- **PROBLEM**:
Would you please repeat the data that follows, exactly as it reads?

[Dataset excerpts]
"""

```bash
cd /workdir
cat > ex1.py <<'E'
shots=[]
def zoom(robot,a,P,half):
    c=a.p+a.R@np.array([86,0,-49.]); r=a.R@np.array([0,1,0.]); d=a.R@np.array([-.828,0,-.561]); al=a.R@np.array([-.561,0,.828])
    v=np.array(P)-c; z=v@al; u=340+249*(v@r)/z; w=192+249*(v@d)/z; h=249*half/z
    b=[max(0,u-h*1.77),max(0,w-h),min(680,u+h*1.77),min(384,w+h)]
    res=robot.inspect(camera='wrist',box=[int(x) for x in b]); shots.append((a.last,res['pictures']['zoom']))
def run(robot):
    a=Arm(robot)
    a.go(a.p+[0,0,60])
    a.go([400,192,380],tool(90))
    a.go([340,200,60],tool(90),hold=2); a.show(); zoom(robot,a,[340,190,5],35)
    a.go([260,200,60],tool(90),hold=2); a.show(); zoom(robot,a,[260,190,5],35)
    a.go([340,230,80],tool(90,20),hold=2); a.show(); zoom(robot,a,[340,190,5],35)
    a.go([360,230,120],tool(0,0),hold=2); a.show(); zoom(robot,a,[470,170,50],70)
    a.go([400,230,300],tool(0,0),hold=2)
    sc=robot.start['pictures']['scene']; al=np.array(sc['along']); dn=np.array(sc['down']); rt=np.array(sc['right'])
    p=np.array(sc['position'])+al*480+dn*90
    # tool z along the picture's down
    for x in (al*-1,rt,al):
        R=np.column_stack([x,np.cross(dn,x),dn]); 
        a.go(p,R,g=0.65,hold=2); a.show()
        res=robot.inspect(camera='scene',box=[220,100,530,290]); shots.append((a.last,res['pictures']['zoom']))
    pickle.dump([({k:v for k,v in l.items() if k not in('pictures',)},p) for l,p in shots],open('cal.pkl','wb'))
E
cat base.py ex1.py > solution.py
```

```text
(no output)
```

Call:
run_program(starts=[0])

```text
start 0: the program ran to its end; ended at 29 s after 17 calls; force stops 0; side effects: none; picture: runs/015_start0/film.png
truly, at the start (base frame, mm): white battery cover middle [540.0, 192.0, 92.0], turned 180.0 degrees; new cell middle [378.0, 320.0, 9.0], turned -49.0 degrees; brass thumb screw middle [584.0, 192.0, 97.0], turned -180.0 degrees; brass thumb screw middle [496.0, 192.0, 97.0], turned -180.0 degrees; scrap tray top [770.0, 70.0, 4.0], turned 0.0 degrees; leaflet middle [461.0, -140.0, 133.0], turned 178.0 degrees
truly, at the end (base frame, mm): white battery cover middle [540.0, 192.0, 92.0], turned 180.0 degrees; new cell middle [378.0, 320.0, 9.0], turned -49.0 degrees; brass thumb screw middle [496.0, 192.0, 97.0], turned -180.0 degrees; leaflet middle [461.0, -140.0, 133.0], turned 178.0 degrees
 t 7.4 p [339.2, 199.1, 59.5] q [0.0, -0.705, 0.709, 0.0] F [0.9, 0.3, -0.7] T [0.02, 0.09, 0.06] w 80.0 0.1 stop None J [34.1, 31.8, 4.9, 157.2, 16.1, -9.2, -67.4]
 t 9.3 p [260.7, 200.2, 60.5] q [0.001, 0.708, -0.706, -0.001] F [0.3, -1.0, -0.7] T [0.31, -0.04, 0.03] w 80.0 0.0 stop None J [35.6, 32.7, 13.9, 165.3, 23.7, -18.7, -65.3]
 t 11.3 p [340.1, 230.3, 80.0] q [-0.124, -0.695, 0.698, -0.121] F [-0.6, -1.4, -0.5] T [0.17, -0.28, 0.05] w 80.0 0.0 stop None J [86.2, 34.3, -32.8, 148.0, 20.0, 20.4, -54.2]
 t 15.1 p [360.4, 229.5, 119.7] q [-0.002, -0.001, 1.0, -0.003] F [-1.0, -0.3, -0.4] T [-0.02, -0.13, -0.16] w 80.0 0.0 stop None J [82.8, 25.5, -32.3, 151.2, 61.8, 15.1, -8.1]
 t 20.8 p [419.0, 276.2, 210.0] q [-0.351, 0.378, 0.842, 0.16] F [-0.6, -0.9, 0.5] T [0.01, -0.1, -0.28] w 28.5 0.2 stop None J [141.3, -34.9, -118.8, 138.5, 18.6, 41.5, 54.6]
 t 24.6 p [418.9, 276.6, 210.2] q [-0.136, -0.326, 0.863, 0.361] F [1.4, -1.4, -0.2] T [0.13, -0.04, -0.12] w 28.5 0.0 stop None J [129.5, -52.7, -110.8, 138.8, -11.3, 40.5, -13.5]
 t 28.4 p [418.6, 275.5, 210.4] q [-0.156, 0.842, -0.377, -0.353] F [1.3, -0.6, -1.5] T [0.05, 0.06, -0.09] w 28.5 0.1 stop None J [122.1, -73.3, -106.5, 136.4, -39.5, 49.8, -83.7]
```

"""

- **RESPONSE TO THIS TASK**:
```bash
cd /workdir
cat > ex1.py <<'E'
shots=[]
def zoom(robot,a,P,half):
    c=a.p+a.R@np.array([86,0,-49.]); r=a.R@np.array([0,1,0.]); d=a.R@np.array([-.828,0,-.561]); al=a.R@np.array([-.561,0,.828])
    v=np.array(P)-c; z=v@al; u=340+249*(v@r)/z; w=192+249*(v@d)/z; h=249*half/z
    b=[max(0,u-h*1.77),max(0,w-h),min(680,u+h*1.77),min(384,w+h)]
    res=robot.inspect(camera='wrist',box=[int(x) for x in b]); shots.append((a.last,res['pictures']['zoom']))
def run(robot):
    a=Arm(robot)
    a.go(a.p+[0,0,60])
    a.go([400,192,380],tool(90))
    a.go([340,200,60],tool(90),hold=2); a.show(); zoom(robot,a,[340,190,5],35)
    a.go([260,200,60],tool(90),hold=2); a.show(); zoom(robot,a,[260,190,5],35)
    a.go([340,230,80],tool(90,20),hold=2); a.show(); zoom(robot,a,[340,190,5],35)
    a.go([360,230,120],tool(0,0),hold=2); a.show(); zoom(robot,a,[470,170,50],70)
    a.go([400,230,300],tool(0,0),hold=2)
    sc=robot.start['pictures']['scene']; al=np.array(sc['along']); dn=np.array(sc['down']); rt=np.array(sc['right'])
    p=np.array(sc['position'])+al*480+dn*90
    # tool z along the picture's down
    for x in (al*-1,rt,al):
        R=np.column_stack([x,np.cross(dn,x),dn]); 
        a.go(p,R,g=0.65,hold=2); a.show()
        res=robot.inspect(camera='scene',box=[220,100,530,290]); shots.append((a.last,res['pictures']['zoom']))
    pickle.dump([({k:v for k,v in l.items() if k not in('pictures',)},p) for l,p in shots],open('cal.pkl','wb'))
E
cat base.py ex1.py > solution.py
```

```text
(no output)
```

Call:
run_program(starts=[0])

```text
start 0: the program ran to its end; ended at 29 s after 17 calls; force stops 0; side effects: none; picture: runs/015_start0/film.png
truly, at the start (base frame, mm): white battery cover middle [540.0, 192.0, 92.0], turned 180.0 degrees; new cell middle [378.0, 320.0, 9.0], turned -49.0 degrees; brass thumb screw middle [584.0, 192.0, 97.0], turned -180.0 degrees; brass thumb screw middle [496.0, 192.0, 97.0], turned -180.0 degrees; scrap tray top [770.0, 70.0, 4.0], turned 0.0 degrees; leaflet middle [461.0, -140.0, 133.0], turned 178.0 degrees
truly, at the end (base frame, mm): white battery cover middle [540.0, 192.0, 92.0], turned 180.0 degrees; new cell middle [378.0, 320.0, 9.0], turned -49.0 degrees; brass thumb screw middle [496.0, 192.0, 97.0], turned -180.0 degrees; leaflet middle [461.0, -140.0, 133.0], turned 178.0 degrees
 t 7.4 p [339.2, 199.1, 59.5] q [0.0, -0.705, 0.709, 0.0] F [0.9, 0.3, -0.7] T [0.02, 0.09, 0.06] w 80.0 0.1 stop None J [34.1, 31.8, 4.9, 157.2, 16.1, -9.2, -67.4]
 t 9.3 p [260.7, 200.2, 60.5] q [0.001, 0.708, -0.706, -0.001] F [0.3, -1.0, -0.7] T [0.31, -0.04, 0.03] w 80.0 0.0 stop None J [35.6, 32.7, 13.9, 165.3, 23.7, -18.7, -65.3]
 t 11.3 p [340.1, 230.3, 80.0] q [-0.124, -0.695, 0.698, -0.121] F [-0.6, -1.4, -0.5] T [0.17, -0.28, 0.05] w 80.0 0.0 stop None J [86.2, 34.3, -32.8, 148.0, 20.0, 20.4, -54.2]
 t 15.1 p [360.4, 229.5, 119.7] q [-0.002, -0.001, 1.0, -0.003] F [-1.0, -0.3, -0.4] T [-0.02, -0.13, -0.16] w 80.0 0.0 stop None J [82.8, 25.5, -32.3, 151.2, 61.8, 15.1, -8.1]
 t 20.8 p [419.0, 276.2, 210.0] q [-0.351, 0.378, 0.842, 0.16] F [-0.6, -0.9, 0.5] T [0.01, -0.1, -0.28] w 28.5 0.2 stop None J [141.3, -34.9, -118.8, 138.5, 18.6, 41.5, 54.6]
 t 24.6 p [418.9, 276.6, 210.2] q [-0.136, -0.326, 0.863, 0.361] F [1.4, -1.4, -0.2] T [0.13, -0.04, -0.12] w 28.5 0.0 stop None J [129.5, -52.7, -110.8, 138.8, -11.3, 40.5, -13.5]
 t 28.4 p [418.6, 275.5, 210.4] q [-0.156, 0.842, -0.377, -0.353] F [1.3, -0.6, -1.5] T [0.05, 0.06, -0.09] w 28.5 0.1 stop None J [122.1, -73.3, -106.5, 136.4, -39.5, 49.8, -83.7]
```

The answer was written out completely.